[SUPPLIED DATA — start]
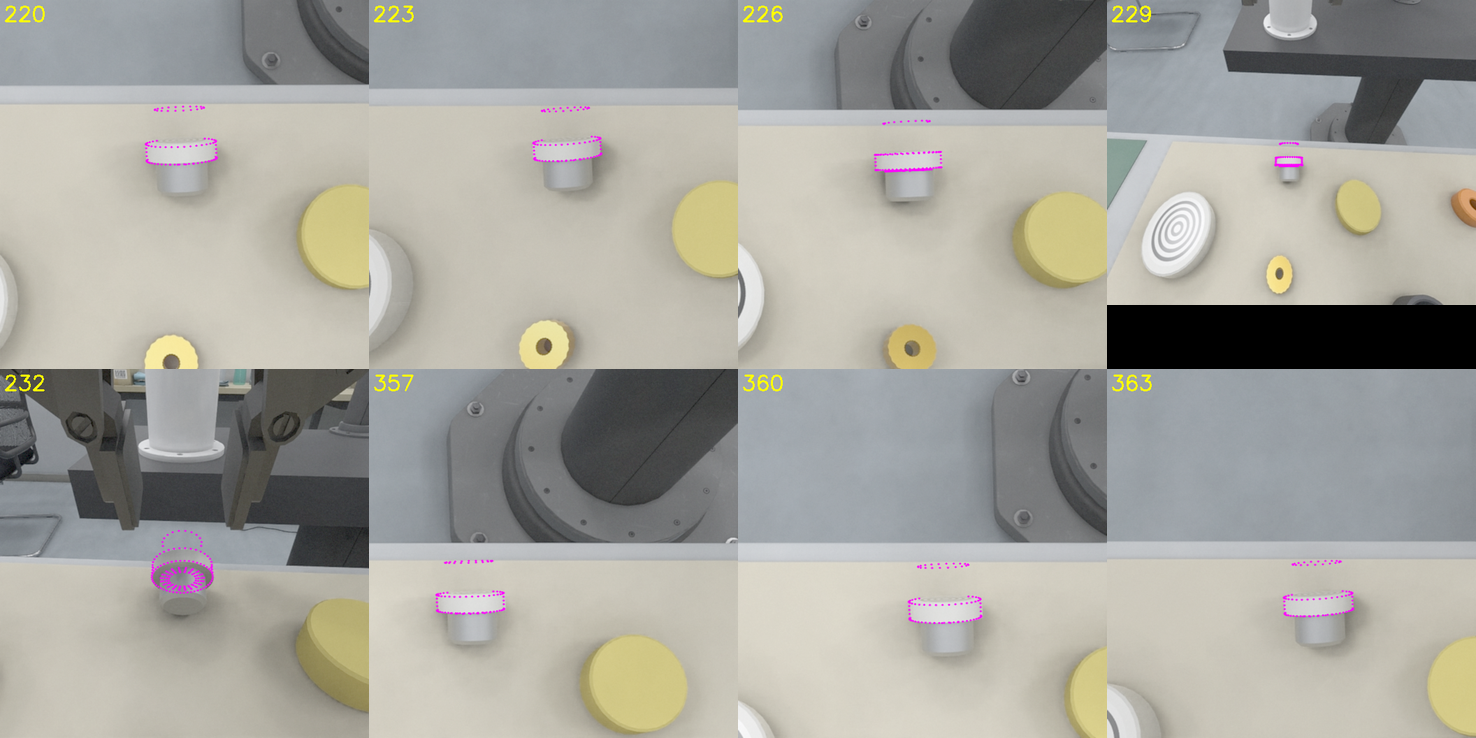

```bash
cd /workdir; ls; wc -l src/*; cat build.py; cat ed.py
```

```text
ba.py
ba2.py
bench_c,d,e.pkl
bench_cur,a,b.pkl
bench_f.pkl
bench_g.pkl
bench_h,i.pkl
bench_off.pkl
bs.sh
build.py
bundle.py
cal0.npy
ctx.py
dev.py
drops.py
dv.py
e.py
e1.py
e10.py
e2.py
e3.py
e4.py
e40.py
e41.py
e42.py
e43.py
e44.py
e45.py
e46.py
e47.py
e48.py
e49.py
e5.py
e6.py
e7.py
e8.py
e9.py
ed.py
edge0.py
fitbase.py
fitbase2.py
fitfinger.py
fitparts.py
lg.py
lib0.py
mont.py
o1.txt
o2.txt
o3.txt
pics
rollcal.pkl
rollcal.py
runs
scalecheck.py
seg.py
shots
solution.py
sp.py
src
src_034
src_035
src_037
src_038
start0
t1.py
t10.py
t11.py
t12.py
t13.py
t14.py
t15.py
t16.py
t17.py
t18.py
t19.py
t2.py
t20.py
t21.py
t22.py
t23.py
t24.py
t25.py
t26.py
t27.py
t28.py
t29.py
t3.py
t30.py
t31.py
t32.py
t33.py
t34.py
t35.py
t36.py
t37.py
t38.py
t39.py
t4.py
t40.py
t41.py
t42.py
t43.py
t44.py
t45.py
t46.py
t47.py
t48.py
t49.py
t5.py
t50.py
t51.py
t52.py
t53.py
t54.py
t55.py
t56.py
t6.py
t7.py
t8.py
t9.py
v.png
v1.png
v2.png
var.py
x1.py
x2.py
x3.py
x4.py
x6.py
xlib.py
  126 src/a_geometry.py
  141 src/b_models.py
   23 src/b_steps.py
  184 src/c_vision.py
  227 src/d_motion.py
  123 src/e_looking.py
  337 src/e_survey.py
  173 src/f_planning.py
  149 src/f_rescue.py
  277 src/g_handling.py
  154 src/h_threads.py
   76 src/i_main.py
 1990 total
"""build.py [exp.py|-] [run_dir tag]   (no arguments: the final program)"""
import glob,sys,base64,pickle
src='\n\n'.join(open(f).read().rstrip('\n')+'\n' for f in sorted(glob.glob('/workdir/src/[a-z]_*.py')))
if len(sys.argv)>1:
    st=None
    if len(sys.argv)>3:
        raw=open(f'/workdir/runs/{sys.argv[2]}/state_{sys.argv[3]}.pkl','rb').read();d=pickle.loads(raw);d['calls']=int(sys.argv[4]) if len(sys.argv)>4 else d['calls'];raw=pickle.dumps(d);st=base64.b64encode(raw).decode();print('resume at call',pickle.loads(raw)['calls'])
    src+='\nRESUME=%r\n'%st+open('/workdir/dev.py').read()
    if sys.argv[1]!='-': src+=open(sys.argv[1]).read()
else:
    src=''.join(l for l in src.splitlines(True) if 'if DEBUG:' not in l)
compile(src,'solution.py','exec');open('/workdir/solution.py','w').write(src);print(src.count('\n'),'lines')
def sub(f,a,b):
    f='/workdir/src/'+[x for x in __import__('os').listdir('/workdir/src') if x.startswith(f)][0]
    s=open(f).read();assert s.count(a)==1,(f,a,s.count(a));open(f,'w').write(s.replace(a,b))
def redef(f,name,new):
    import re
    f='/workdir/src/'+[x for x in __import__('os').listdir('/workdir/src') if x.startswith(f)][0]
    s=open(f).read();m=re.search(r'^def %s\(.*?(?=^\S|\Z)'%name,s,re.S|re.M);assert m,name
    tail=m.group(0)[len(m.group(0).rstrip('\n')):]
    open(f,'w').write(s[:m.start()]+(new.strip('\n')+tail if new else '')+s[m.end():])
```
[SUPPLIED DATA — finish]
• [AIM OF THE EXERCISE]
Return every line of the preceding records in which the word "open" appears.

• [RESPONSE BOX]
src='\n\n'.join(open(f).read().rstrip('\n')+'\n' for f in sorted(glob.glob('/workdir/src/[a-z]_*.py')))
        raw=open(f'/workdir/runs/{sys.argv[2]}/state_{sys.argv[3]}.pkl','rb').read();d=pickle.loads(raw);d['calls']=int(sys.argv[4]) if len(sys.argv)>4 else d['calls'];raw=pickle.dumps(d);st=base64.b64encode(raw).decode();print('resume at call',pickle.loads(raw)['calls'])
    src+='\nRESUME=%r\n'%st+open('/workdir/dev.py').read()
    if sys.argv[1]!='-': src+=open(sys.argv[1]).read()
compile(src,'solution.py','exec');open('/workdir/solution.py','w').write(src);print(src.count('\n'),'lines')
    s=open(f).read();assert s.count(a)==1,(f,a,s.count(a));open(f,'w').write(s.replace(a,b))
    s=open(f).read();m=re.search(r'^def %s\(.*?(?=^\S|\Z)'%name,s,re.S|re.M);assert m,name
    open(f,'w').write(s[:m.start()]+(new.strip('\n')+tail if new else '')+s[m.end():])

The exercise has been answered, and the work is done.